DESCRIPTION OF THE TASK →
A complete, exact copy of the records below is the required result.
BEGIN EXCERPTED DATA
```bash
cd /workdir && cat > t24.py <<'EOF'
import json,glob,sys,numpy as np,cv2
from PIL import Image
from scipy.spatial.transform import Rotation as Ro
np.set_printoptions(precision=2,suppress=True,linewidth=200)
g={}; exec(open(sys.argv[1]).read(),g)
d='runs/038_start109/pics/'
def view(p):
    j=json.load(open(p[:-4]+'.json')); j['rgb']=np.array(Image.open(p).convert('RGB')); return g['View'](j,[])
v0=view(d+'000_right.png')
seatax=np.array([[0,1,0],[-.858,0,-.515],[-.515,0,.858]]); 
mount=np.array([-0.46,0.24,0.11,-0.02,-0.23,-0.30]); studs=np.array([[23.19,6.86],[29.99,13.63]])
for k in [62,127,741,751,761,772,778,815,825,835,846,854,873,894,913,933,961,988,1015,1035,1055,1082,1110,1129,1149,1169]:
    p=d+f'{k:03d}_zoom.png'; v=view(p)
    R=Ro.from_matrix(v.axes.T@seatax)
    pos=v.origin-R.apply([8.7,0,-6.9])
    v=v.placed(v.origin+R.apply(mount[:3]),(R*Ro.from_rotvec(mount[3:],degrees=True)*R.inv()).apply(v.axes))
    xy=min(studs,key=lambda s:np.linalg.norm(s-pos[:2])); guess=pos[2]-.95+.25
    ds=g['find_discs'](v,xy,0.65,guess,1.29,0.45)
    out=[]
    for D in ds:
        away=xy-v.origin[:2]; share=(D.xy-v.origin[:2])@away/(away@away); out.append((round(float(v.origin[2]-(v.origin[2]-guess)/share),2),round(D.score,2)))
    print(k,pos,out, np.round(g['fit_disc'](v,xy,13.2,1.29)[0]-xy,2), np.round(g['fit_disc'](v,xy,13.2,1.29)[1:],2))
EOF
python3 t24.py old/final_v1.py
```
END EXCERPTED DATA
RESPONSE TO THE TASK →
```bash
cd /workdir && cat > t24.py <<'EOF'
import json,glob,sys,numpy as np,cv2
from PIL import Image
from scipy.spatial.transform import Rotation as Ro
np.set_printoptions(precision=2,suppress=True,linewidth=200)
g={}; exec(open(sys.argv[1]).read(),g)
d='runs/038_start109/pics/'
def view(p):
    j=json.load(open(p[:-4]+'.json')); j['rgb']=np.array(Image.open(p).convert('RGB')); return g['View'](j,[])
v0=view(d+'000_right.png')
seatax=np.array([[0,1,0],[-.858,0,-.515],[-.515,0,.858]]); 
mount=np.array([-0.46,0.24,0.11,-0.02,-0.23,-0.30]); studs=np.array([[23.19,6.86],[29.99,13.63]])
for k in [62,127,741,751,761,772,778,815,825,835,846,854,873,894,913,933,961,988,1015,1035,1055,1082,1110,1129,1149,1169]:
    p=d+f'{k:03d}_zoom.png'; v=view(p)
    R=Ro.from_matrix(v.axes.T@seatax)
    pos=v.origin-R.apply([8.7,0,-6.9])
    v=v.placed(v.origin+R.apply(mount[:3]),(R*Ro.from_rotvec(mount[3:],degrees=True)*R.inv()).apply(v.axes))
    xy=min(studs,key=lambda s:np.linalg.norm(s-pos[:2])); guess=pos[2]-.95+.25
    ds=g['find_discs'](v,xy,0.65,guess,1.29,0.45)
    out=[]
    for D in ds:
        away=xy-v.origin[:2]; share=(D.xy-v.origin[:2])@away/(away@away); out.append((round(float(v.origin[2]-(v.origin[2]-guess)/share),2),round(D.score,2)))
    print(k,pos,out, np.round(g['fit_disc'](v,xy,13.2,1.29)[0]-xy,2), np.round(g['fit_disc'](v,xy,13.2,1.29)[1:],2))
EOF
python3 t24.py old/final_v1.py
```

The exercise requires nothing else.